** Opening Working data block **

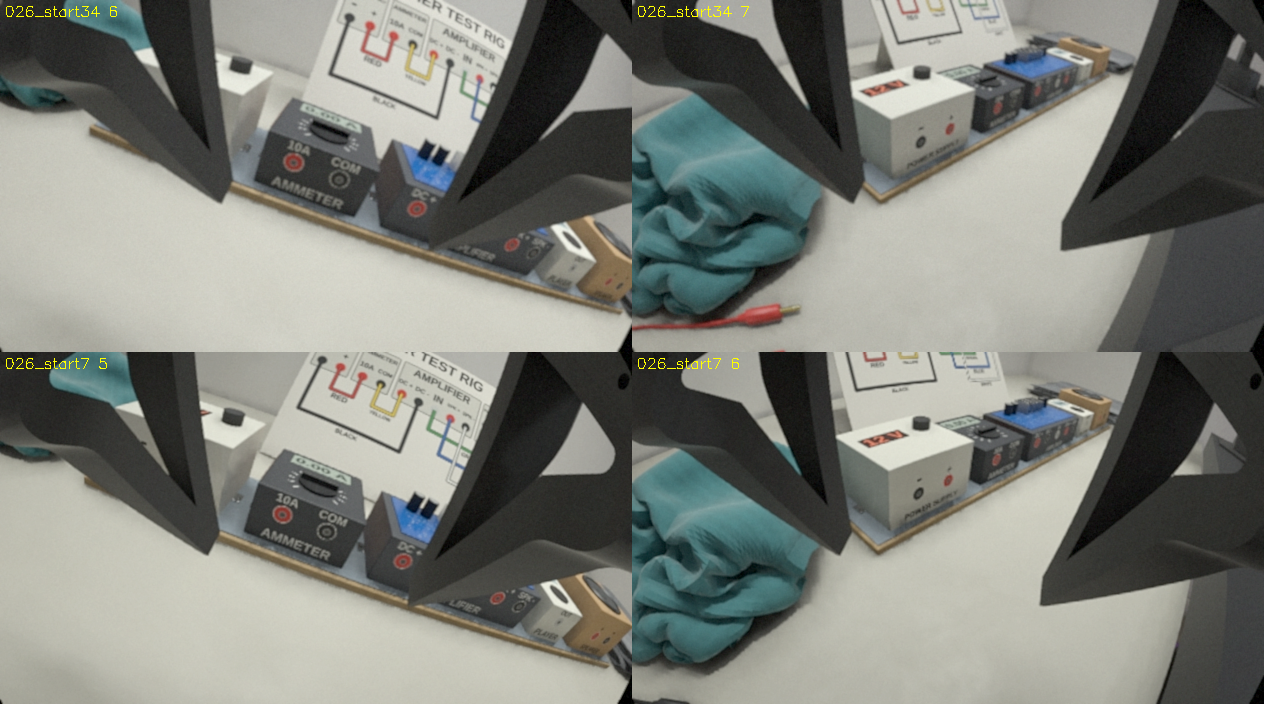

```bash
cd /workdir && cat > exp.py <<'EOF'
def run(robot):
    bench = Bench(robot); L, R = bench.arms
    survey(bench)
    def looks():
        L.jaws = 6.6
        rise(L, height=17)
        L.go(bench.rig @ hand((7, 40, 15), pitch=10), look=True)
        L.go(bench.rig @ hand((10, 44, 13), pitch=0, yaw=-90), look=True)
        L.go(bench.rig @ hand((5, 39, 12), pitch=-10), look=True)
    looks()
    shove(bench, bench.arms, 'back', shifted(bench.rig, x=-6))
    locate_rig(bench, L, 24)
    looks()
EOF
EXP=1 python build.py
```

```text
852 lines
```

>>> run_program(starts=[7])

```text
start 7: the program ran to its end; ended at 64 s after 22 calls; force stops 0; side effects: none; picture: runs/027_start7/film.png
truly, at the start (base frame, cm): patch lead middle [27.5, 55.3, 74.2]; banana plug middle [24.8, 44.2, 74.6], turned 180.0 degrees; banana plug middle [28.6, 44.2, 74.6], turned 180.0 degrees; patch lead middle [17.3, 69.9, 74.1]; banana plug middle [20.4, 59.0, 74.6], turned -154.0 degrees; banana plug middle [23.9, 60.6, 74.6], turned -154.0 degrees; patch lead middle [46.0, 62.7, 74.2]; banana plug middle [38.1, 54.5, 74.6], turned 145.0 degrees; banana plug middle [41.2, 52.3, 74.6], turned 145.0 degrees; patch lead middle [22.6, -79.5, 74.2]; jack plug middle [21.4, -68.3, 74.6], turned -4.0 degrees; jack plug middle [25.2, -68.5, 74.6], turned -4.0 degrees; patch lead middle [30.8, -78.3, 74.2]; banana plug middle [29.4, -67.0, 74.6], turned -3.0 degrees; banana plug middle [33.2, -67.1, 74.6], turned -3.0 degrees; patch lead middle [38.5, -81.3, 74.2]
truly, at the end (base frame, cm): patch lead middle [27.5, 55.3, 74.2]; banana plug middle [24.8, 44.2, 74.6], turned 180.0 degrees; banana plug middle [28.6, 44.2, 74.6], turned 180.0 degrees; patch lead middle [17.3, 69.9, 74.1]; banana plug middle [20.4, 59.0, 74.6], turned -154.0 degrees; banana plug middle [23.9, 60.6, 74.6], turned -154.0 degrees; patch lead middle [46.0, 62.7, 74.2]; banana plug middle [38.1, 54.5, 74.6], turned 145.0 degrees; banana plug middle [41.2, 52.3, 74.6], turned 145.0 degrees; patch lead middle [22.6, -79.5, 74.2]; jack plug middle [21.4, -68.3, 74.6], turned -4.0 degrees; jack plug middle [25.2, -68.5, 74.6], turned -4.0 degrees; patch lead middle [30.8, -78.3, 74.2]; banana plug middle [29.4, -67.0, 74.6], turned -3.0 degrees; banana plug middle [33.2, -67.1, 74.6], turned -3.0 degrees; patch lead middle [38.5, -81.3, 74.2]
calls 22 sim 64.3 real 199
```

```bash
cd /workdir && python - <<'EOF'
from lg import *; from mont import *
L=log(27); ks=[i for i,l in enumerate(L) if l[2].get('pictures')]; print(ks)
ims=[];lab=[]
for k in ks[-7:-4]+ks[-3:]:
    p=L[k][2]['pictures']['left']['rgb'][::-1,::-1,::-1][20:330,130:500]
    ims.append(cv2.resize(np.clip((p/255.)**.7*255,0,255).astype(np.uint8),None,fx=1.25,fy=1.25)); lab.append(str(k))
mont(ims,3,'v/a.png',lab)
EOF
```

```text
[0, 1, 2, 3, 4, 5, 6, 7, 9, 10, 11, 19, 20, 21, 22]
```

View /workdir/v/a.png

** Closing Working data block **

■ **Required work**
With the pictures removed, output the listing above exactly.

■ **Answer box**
```bash
cd /workdir && cat > exp.py <<'EOF'
def run(robot):
    bench = Bench(robot); L, R = bench.arms
    survey(bench)
    def looks():
        L.jaws = 6.6
        rise(L, height=17)
        L.go(bench.rig @ hand((7, 40, 15), pitch=10), look=True)
        L.go(bench.rig @ hand((10, 44, 13), pitch=0, yaw=-90), look=True)
        L.go(bench.rig @ hand((5, 39, 12), pitch=-10), look=True)
    looks()
    shove(bench, bench.arms, 'back', shifted(bench.rig, x=-6))
    locate_rig(bench, L, 24)
    looks()
EOF
EXP=1 python build.py
```

```text
852 lines
```

>>> run_program(starts=[7])

```text
start 7: the program ran to its end; ended at 64 s after 22 calls; force stops 0; side effects: none; picture: runs/027_start7/film.png
truly, at the start (base frame, cm): patch lead middle [27.5, 55.3, 74.2]; banana plug middle [24.8, 44.2, 74.6], turned 180.0 degrees; banana plug middle [28.6, 44.2, 74.6], turned 180.0 degrees; patch lead middle [17.3, 69.9, 74.1]; banana plug middle [20.4, 59.0, 74.6], turned -154.0 degrees; banana plug middle [23.9, 60.6, 74.6], turned -154.0 degrees; patch lead middle [46.0, 62.7, 74.2]; banana plug middle [38.1, 54.5, 74.6], turned 145.0 degrees; banana plug middle [41.2, 52.3, 74.6], turned 145.0 degrees; patch lead middle [22.6, -79.5, 74.2]; jack plug middle [21.4, -68.3, 74.6], turned -4.0 degrees; jack plug middle [25.2, -68.5, 74.6], turned -4.0 degrees; patch lead middle [30.8, -78.3, 74.2]; banana plug middle [29.4, -67.0, 74.6], turned -3.0 degrees; banana plug middle [33.2, -67.1, 74.6], turned -3.0 degrees; patch lead middle [38.5, -81.3, 74.2]
truly, at the end (base frame, cm): patch lead middle [27.5, 55.3, 74.2]; banana plug middle [24.8, 44.2, 74.6], turned 180.0 degrees; banana plug middle [28.6, 44.2, 74.6], turned 180.0 degrees; patch lead middle [17.3, 69.9, 74.1]; banana plug middle [20.4, 59.0, 74.6], turned -154.0 degrees; banana plug middle [23.9, 60.6, 74.6], turned -154.0 degrees; patch lead middle [46.0, 62.7, 74.2]; banana plug middle [38.1, 54.5, 74.6], turned 145.0 degrees; banana plug middle [41.2, 52.3, 74.6], turned 145.0 degrees; patch lead middle [22.6, -79.5, 74.2]; jack plug middle [21.4, -68.3, 74.6], turned -4.0 degrees; jack plug middle [25.2, -68.5, 74.6], turned -4.0 degrees; patch lead middle [30.8, -78.3, 74.2]; banana plug middle [29.4, -67.0, 74.6], turned -3.0 degrees; banana plug middle [33.2, -67.1, 74.6], turned -3.0 degrees; patch lead middle [38.5, -81.3, 74.2]
calls 22 sim 64.3 real 199
```

```bash
cd /workdir && python - <<'EOF'
from lg import *; from mont import *
L=log(27); ks=[i for i,l in enumerate(L) if l[2].get('pictures')]; print(ks)
ims=[];lab=[]
for k in ks[-7:-4]+ks[-3:]:
    p=L[k][2]['pictures']['left']['rgb'][::-1,::-1,::-1][20:330,130:500]
    ims.append(cv2.resize(np.clip((p/255.)**.7*255,0,255).astype(np.uint8),None,fx=1.25,fy=1.25)); lab.append(str(k))
mont(ims,3,'v/a.png',lab)
EOF
```

```text
[0, 1, 2, 3, 4, 5, 6, 7, 9, 10, 11, 19, 20, 21, 22]
```

View /workdir/v/a.png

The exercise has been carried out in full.